“Mary at all costs”, the golden age of the Farrelly Brothers, returns to the cinema

Who still remembers brothers Peter and Bobby Farrelly? More people, arguably, than this question seems to suggest. However, they will have been consumed so quickly: a small handful of masterpieces, before a slow and cruel descent into hell, and possibly the indifference to their fate of a new generation bottle-fed with concrete superheroic humor.

These films – let’s name Dumb & Dumber (1994), Mary at all cost (1998), Crazy for Irene (2000), Osmosis Jones (2001) and Two in one (2003) – were nevertheless enough to place their genius in the firmament of American regressive comedy, in a large chain which brings together burlesques, the Marx Brothers, Jerry Lewis and, ultimately, the prolific school led in the early 2000s , by producer, writer and director Judd Apatow.

Mary at all cost, which is released in theaters today, is a romantic comedy parody which revealed to the general public its two main actors, Cameron Diaz and Ben Stiller.
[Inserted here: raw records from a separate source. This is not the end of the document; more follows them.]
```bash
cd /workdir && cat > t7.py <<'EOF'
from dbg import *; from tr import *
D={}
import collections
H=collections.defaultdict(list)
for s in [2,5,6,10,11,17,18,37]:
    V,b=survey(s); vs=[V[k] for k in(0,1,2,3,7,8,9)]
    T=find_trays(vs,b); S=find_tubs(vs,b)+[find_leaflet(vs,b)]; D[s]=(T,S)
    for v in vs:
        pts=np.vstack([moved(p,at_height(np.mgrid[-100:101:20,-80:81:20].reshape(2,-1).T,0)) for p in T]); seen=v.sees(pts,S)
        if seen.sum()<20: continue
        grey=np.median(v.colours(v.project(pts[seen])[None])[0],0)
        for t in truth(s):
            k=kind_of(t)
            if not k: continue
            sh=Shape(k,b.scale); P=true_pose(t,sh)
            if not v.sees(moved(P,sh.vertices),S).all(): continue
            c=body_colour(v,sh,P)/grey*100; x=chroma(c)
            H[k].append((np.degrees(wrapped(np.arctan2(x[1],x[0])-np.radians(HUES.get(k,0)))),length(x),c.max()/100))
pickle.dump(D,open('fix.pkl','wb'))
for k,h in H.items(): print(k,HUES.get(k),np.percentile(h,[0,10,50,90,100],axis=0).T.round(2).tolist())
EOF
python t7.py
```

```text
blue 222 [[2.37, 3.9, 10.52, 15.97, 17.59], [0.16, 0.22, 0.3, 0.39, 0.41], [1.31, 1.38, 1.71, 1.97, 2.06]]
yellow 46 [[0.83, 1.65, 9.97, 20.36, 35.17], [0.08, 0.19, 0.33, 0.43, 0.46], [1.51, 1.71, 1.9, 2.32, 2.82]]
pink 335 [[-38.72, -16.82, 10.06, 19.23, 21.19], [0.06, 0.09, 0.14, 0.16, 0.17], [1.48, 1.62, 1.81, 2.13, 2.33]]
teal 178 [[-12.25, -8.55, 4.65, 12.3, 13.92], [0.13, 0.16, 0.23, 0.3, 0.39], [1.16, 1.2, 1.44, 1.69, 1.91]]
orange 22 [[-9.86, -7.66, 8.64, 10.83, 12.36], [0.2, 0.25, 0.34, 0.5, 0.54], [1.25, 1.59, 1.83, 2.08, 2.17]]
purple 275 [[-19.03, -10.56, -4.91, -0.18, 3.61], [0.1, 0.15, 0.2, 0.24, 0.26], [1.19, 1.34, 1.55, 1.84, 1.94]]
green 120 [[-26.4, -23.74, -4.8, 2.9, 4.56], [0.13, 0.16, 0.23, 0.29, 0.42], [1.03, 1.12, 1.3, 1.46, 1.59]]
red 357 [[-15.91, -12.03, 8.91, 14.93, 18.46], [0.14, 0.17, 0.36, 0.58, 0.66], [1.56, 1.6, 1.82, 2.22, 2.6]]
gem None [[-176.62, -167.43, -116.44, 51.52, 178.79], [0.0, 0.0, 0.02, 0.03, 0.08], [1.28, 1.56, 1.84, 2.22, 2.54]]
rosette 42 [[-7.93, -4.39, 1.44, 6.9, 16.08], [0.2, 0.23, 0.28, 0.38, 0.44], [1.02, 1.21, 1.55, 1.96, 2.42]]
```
She in the role of Mary, a tall, healthy and desirable girl, who is fought over by a group of caustic males. Him in that of Ted, a shy and bumbling boy who fell madly in love with her. An anthology prologue, set around fifteen years before the contemporary era of the film, opens the narration. It gives an ideal measure of his political incorrectness and his joyful tightrope walking, which associates the violins of romanticism with the crassest triviality.

Phallocratic conspiracy

It’s 1985, in high school. Ted has just won Mary’s favor by defending the girl’s mentally handicapped brother against the brutality of her current fiancé, a football player whose brain is missing. Out of gratitude, she chooses Ted as her prom partner. He comes to pick her up at her house, is attacked by Mary’s black stepfather, a low-level sadist, then by Mary’s brother, who loses his temper for some vague reason. Taking refuge in the toilet, he seriously gets the device stuck in a fly that is too nervously pulled up, his contortions giving the impression to the mother of his potential fiancée that he is masturbating there. The sequence ends with the emergency ambulance taking him away, probably forever, from the love of his life.

Except that about fifteen years later, Ted, still inconsolable and single, hires a detective (Matt Dillon, in the finest water), on the advice of a friend suffering from acute urticaria for good reasons (Chris Elliott), in order to locate her in Miami, where she divides her time between her neighbor (Lin Shaye), an alcoholic manhunter charred like an old sausage by UV rays, and her best friend (Lee Evans), a hemiplegic architect who overplays the courage of his condition and who overprotects it for very twisted reasons. We will say no more, so as not to divulge the abject phallocratic plot that is woven behind this story, and the great uninhibited laughter that greets its absurd mechanisms.